A still from Nujoom Alghanem’s film Sharp Tools (2017) Courtesy of MORROW collective

“Competition [for a place at Art Dubai Digital] was much tougher this year,” says Anna Seaman, the co-founder and curator of MORROW Collective, which is returning to the fair this year. It will present one booth of art from leading regionally based artists and a second booth, in collaboration with VISA, “showing some of the biggest names in crypto internationally”, Seaman adds. Works on show include a new NFT series by the Emirati artist and poet Nujoom Alghanem, which is derived from her 2017 film Sharp Tools, an artistic documentary about Hassan Sharif, who is widely regarded as the father of contemporary art in the UAE. “Scenes from the film have been laid over each other and accompanied by Alghanem’s poetry—they are beautiful and feel like a piece of Hassan himself,” Seaman says. Prices for the works range from $200-$6,000.

Seaman says the crypto crash has concerned many in the industry but believes it is now easing. “Much of 2022 was a very difficult year,” she says. “However, we understand the volatility of crypto currency and we stay true to our belief that, despite ups and downs, there is a growing market for fine art NFTs.” Mila Askarova, the founder and CEO of Gazelli Art House, whose digital arm GAZELL.iO, the digital arm is also returning to the digital section this year, says the crash has led to a “dampening of mood and means to buy” but adds that “certain patrons and collectors are able to ride out the dips and have been very supportive of the artists we work with during these times.”

Askarova says that there continues to be a growing regional interest in digital art. “Consistency is key in this region and with the dynamic programme we have had via GAZELL.iO this past year, we wanted to make sure we reconnected with our existing audiences as well as meet new ones,” she adds. The gallery is exhibiting Brendan Dawes’ Persian Dreams: Monument ($60,000) which shows two minutes of metamorphosed imagery based on artificial intelligence and algorithmically generated forms from the historic Persian epic poem Shahnameh: The Book of Kings.

Stills from Brendan Dawes’ Persian Dreams: Monument (2023) Courtesy of GAZELL.iO

Meanwhile, the healthy economic upturn and demand for property and services in Dubai is being attributed by many—including The Art Newspaper—to an influx of Russian citizens and money to the emirate, has not imposed sanctions on Russia.

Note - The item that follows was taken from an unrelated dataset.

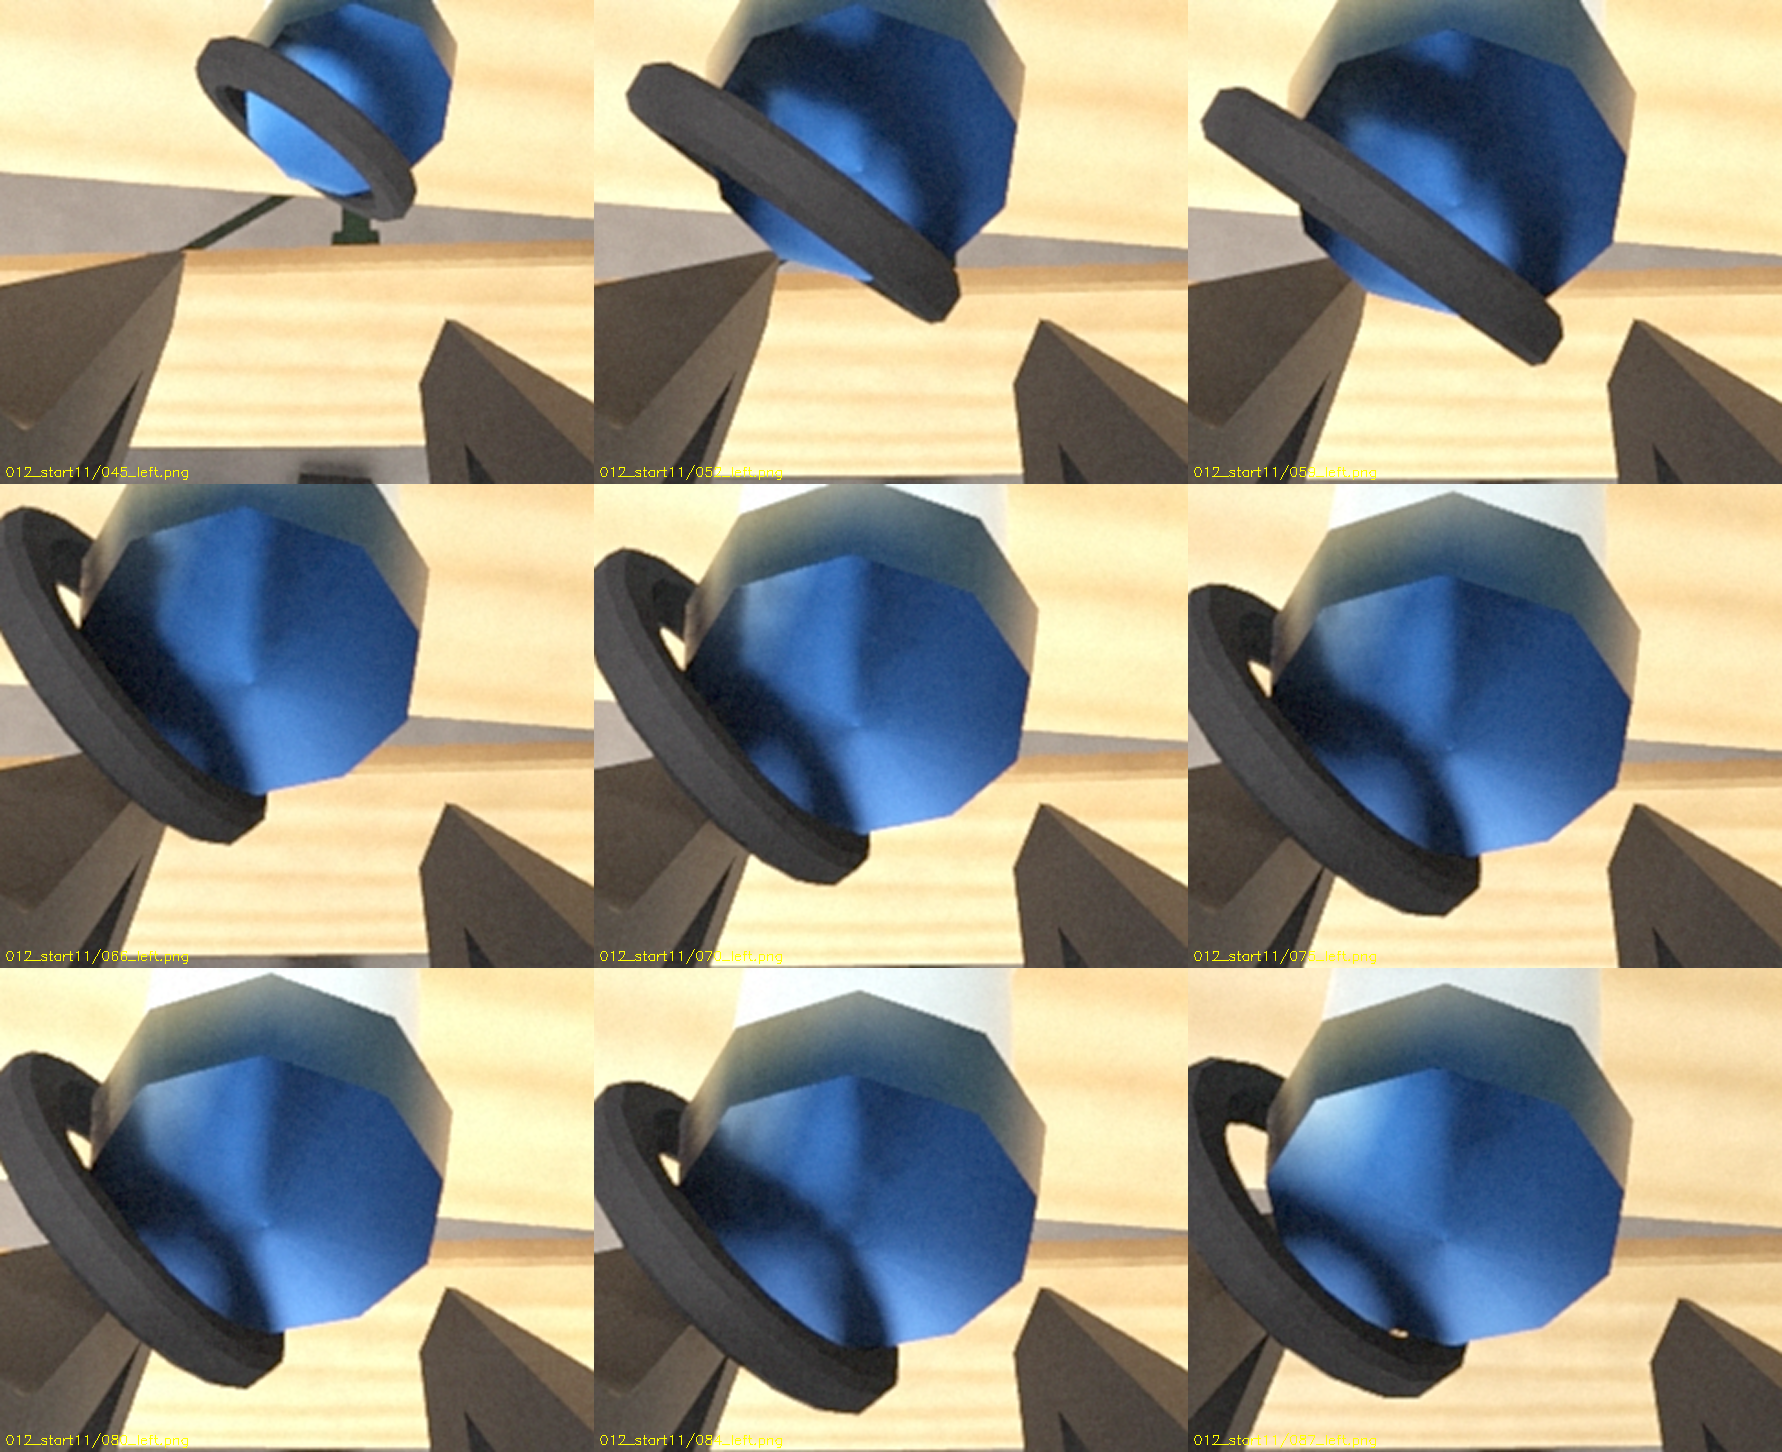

The was a huge growth in travel between Moscow and Dubai in 2022 compared to 2019, with some routes seeing 228% more passengers. For the first quarter of 2023, bookings to Dubai for premium class seats on Russian flights are already 103% ahead of the same quarter in 2019, according to travel data company ForwardKeys.

So will Russian money boost sales at this year’s Art Dubai? Both Askarova and Seaman predict it will have little effect for their galleries. “There are no geographical boundaries or divides in the crypto space,” Seaman says. She does however applaud Dubai’s steering through the economic crisis. “The government is agile, shrewd and works hard to make sure that the economy remains strong, even in the most difficult times,” she says.